MSF “denounced in the strongest possible terms” Israel’s deliberate targeting of journalists and health workers on Monday and said it was “heartbroken” by Mariam’s death.

“Maryam leaves behind a son who must now grow up without his mother,” said Jerome Grimaud, MSF emergency coordinator in Gaza.

“As Israel continues to shun international law, the only witnesses of their genocidal campaign are deliberately being targeted. It must stop now.”

‘This is a loss, not just for me, but for all of Gaza because she was so beloved,’ said Riyad Daqqa of his daughter Maryam (Supplied)

Abu Daqqa’s family told Independent Arabia she feared she might be killed as Israel had ramped up its attacks on reporters in Gaza, killing five journalists, including Al Jazeera’s star correspondent Anas al-Sharif, just two weeks ago in a targeted strike that Israel celebrated as a strike on a militant.

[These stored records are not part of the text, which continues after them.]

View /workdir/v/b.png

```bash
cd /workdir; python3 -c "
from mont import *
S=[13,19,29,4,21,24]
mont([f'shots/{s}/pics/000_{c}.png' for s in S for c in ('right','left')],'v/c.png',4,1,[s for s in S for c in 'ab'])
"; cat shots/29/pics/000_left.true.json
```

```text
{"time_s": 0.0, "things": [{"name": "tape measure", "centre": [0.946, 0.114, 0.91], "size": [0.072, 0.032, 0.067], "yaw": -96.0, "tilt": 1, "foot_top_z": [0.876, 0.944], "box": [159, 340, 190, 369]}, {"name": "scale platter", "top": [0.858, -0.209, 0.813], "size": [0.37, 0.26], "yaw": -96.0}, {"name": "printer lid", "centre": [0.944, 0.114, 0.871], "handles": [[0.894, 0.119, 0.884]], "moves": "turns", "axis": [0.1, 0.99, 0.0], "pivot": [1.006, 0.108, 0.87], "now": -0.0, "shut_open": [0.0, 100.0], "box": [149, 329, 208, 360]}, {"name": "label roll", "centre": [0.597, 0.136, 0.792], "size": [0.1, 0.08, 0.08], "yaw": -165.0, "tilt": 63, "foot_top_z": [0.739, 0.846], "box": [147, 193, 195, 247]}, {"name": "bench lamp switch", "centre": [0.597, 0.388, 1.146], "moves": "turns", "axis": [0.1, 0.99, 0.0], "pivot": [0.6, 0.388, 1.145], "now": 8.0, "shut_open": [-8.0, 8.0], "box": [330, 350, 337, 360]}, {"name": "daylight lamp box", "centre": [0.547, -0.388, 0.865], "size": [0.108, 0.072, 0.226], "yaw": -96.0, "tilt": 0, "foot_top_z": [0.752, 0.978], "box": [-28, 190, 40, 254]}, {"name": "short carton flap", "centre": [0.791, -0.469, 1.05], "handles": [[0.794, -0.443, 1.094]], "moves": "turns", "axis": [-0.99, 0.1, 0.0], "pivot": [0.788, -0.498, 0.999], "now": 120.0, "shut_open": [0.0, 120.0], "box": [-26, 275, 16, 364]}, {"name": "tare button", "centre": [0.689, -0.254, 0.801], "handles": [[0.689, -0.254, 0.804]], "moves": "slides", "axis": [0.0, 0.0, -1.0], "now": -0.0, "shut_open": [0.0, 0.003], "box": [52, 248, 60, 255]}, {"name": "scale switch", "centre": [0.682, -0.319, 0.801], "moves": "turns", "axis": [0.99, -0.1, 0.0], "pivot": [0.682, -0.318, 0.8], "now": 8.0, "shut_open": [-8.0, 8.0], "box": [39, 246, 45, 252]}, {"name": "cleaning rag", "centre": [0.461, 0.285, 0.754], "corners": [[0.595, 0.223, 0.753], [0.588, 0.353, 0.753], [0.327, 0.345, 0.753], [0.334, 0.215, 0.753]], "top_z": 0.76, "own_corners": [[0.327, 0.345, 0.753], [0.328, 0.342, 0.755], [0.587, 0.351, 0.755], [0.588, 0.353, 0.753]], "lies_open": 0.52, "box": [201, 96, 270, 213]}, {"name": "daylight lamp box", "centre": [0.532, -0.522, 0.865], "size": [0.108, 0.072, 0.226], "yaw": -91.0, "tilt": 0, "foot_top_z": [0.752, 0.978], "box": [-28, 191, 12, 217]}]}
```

In fact, she had left a heartbreaking note in her tent with a friend for her son, whom she had made sure was evacuated to the UAE.

In the note, which was shared with The Independent, she told him to pray for her but “not to weep”.

“Make me proud,” she wrote, adding: “You are my love, my heart, my strength, my soul, and my son who lifts my head high with pride.”

Speaking to Independent Arabia after the bombing in Khan Younis, Abu Daqqa’s father Riyad, who had received a kidney from his daughter, said she was “beloved by everyone”.

“This is a loss, not just for me, but for all of Gaza because she was so beloved.”

Abu Daqqa’s friends told The Independent she had even turned down an opportunity to travel to the UAE to be with her son, as she wanted to keep documenting the war and looking after her parents.

Fellow reporter Mohammed Abu Shahma, from Khan Younis, said that along with donating her kidney to her father, she had desperately tried to get treatment for her mother, who died from cancer four months ago, as there was no way to secure proper care in Gaza.

“Maryam is known for being a neutral and professional journalist, whose goal is to convey both the image and the word.”

“She is remarkable,” he added, his voice cracking with emotion.

Reuters also mourned its loss, saying it was “devastated” to learn of the killing of its cameraman Al-Masri, and the injury of photographer Hatem Khaled, also a contractor who it has asked to be evacuated.

AP said it, too, was “shocked”.

“We are doing everything we can to keep our journalists in Gaza safe as they continue to provide crucial eyewitness reporting in difficult and dangerous conditions,” the agency said.

Al Jazeera said that the blood of its journalists killed just 10 days ago “has not yet dried” before another colleague was killed. “Despite relentless targeting, Al Jazeera remains resolute in providing live coverage ... with occupation authorities barring international media outlets from entering to report on the war.”

Ten Al Jazeera journalists have been killed by Israel in Gaza.